Yancey Ward म्हणाले...

Khesanh,

An average sized, mature hardwood tree would weigh between 10 and 20 tons. The claim in this article is that the moss wall would absorb the mass in CO2 equivalents of 20 such trees if you planted them and they fully matured in a single year, which, of course, they don't. It just doesn't pass the smell test. I am guessing that, at some point, someone converted pounds into tons- either the firm selling these items, or the author of the article.

Someone is laughably wrong here, or lying through their teeth.

Be म्हणाले...

I guess Paris has to do *something,* as they keep cutting down old trees due to the French consideration that All Trees are Potentially Dangerous in that they can fall on cars, pedestrians, etc. Plus, the air quality there is Disgusting. (You try balancing Kyoto with being one of the major Diesel Engine Producers in the world, and see how far you get.) Tipping Point, maybe.

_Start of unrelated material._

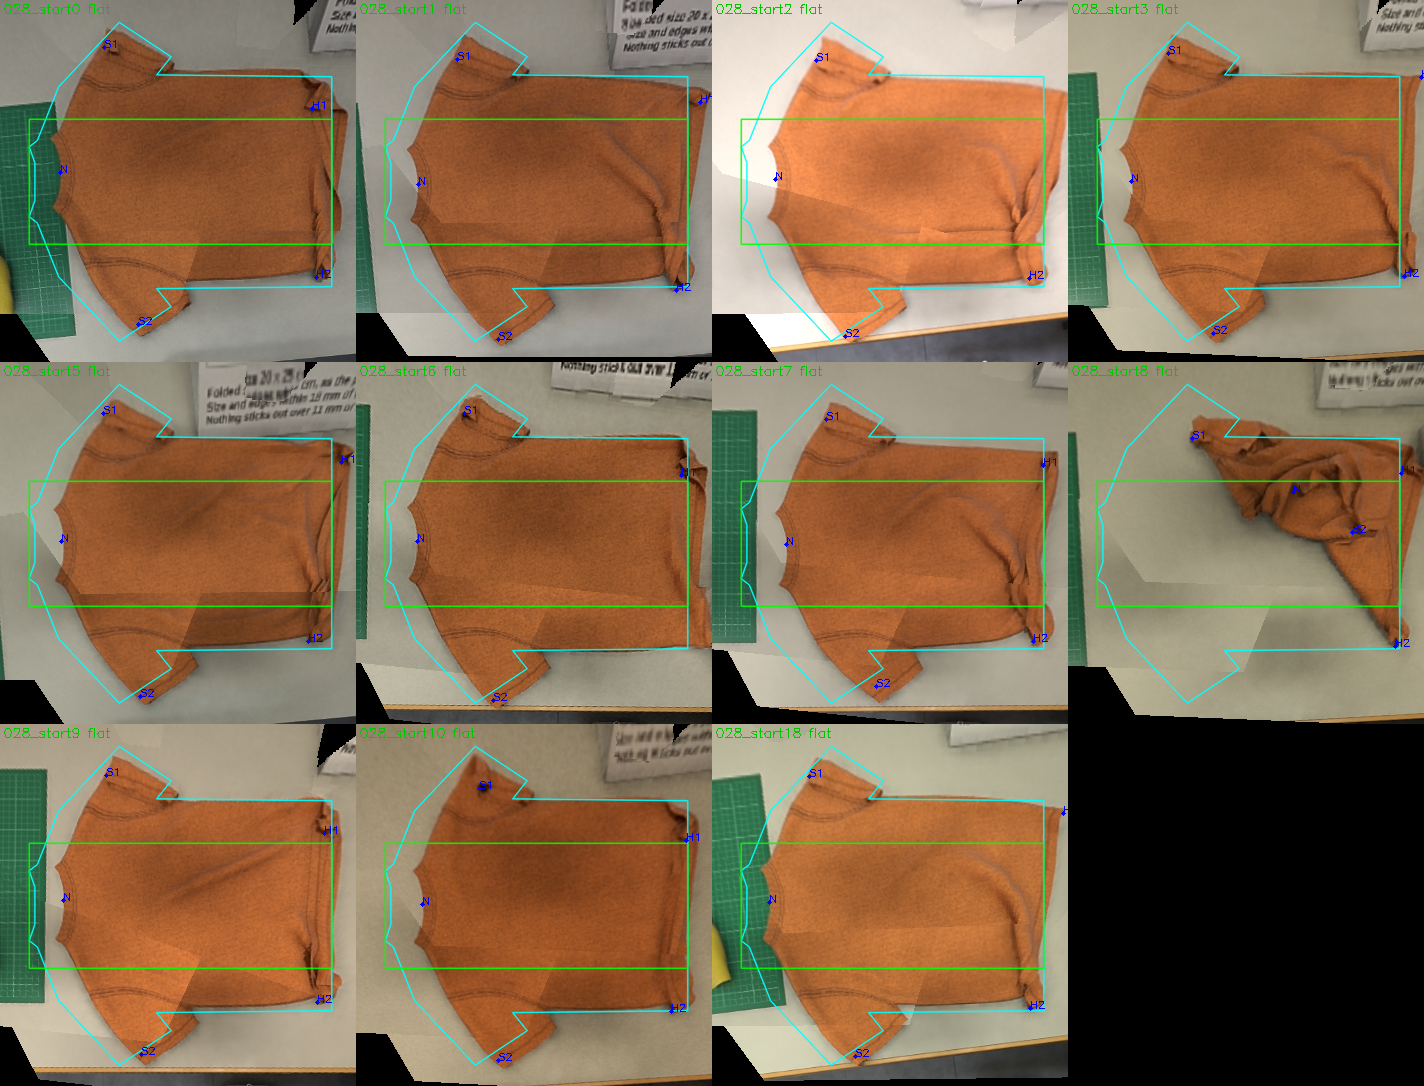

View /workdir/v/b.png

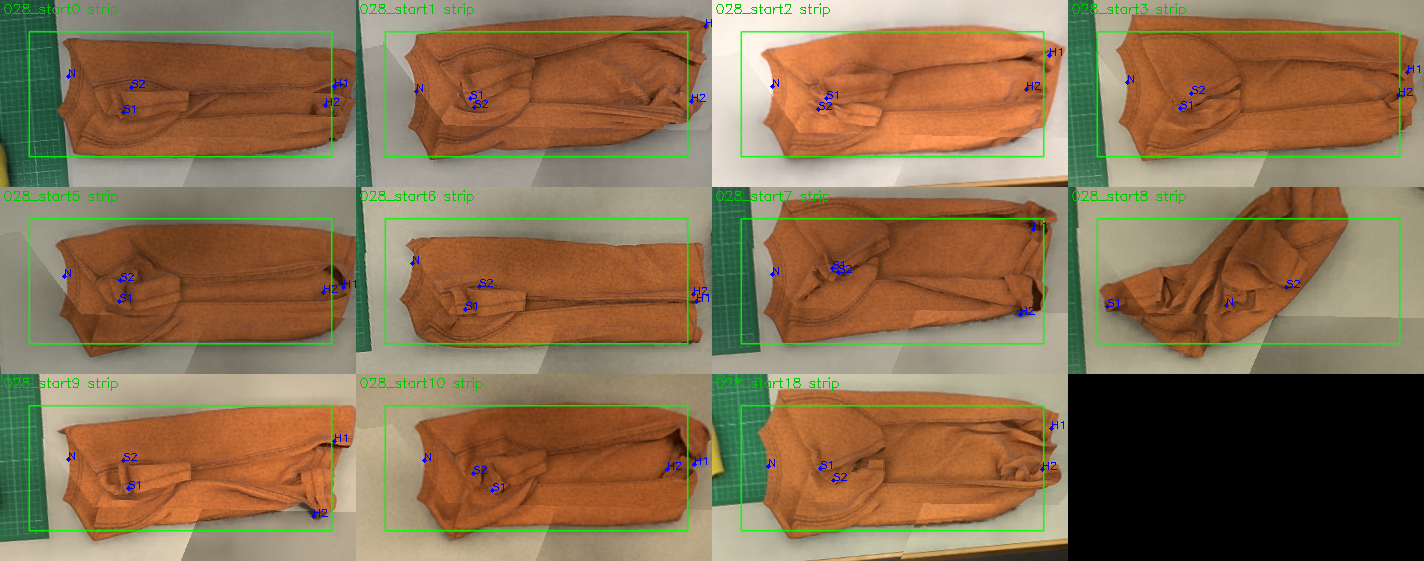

The Moss / Plant Wall thing, along with the green roof thing, are the babies of both French and French Seed Schools (the Polytechnics in the US being based on the French "Grand Ecole" model). Guess they have to get their start somewhere.

***

Yancey Ward's above commentary is spot on, in how such calculations are made through that education ... not so bad when one's dealing with Concrete / Harmonics for buildings, roads, bridges, certain areas of mechanics (which the French excel at), but not so great when dealing with other things.

Zach म्हणाले...

I've lived in a few places where that would be very welcome. I have to admit that the plaza in front of the Fraunkirche in Dresden isn't one of them. It's in the middle of the baroque quarter, with lots of ornamented buildings and formal gardens surrounding it. It would look very nice in Oakland or Berkeley, though.

अनामित म्हणाले...

@ Yancey Ward So, essentially, it is all bullshit? No, I forgot, that's methane.